Europa Posted on 2026-06-12 10:18:00

ECB raises interest rates for first time in three years - Reaction comes after Iran war spurs inflation

From SCAN TV

ECB raises interest rates for first time in three years - Reaction comes after

The European Central Bank has raised interest rates for the first time in almost three years. The deposit rate went from 2% to 2.25%, after a meeting of the governing council on Thursday.

The ECB sets monetary policy for the eurozone through three main interest rates: the deposit rate, which serves as the main benchmark for its policy. The ECB's deposit rate was last raised in September 2023, when it peaked at 4.0% after a tightening cycle aimed at stabilizing the inflation crisis following the pandemic. The ECB also raised its refinancing operations rate to 2.4% and its marginal lending rate to 2.65%.

The increase in key interest rates marks a clear reversal of the easing cycle that the ECB followed for most of 2025, after eurozone inflation reached 3.2% in May, the highest level since September 2023, driven by a 10.9% increase in energy prices.

Essentially, the governing council concluded that inaction was no longer justifiable.

The growth comes at a difficult time for the eurozone economy, which shrank by 0.2% in the first quarter of 2026, compared with the previous three months. Meanwhile, inflation rose to 3.2%, the highest level since 2023, and core inflation, which excludes volatile food and energy components, also rose from 2.2% in April to 2.5% in May, undermining any argument that price pressures remain limited to energy.

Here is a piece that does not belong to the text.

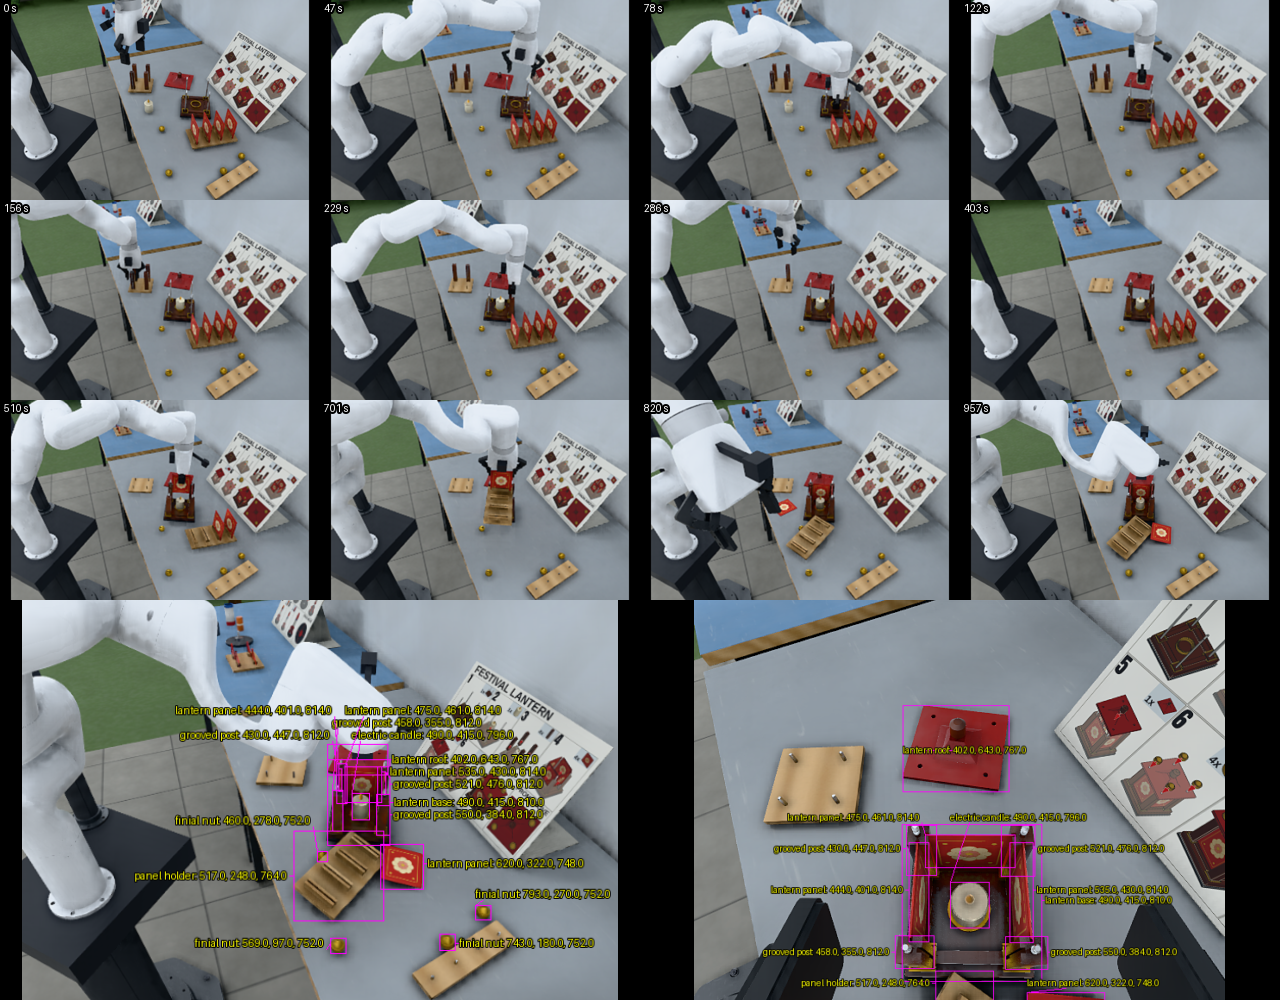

For households and businesses across the 21-nation bloc, the decision translates into higher borrowing costs for mortgages and corporate loans, at a time when purchasing power is already being squeezed by high fuel and gasoline prices. Markets are also pricing in a roughly 50% probability of a further hike in September, suggesting Thursday's move is seen as the opening of a new phase of tightening rather than a targeted, one-off intervention.

The European Central Bank raised its interest rates, marking a decisive turn toward austerity. The reaction comes after the war with Iran pushed eurozone inflation to its highest level in almost three years.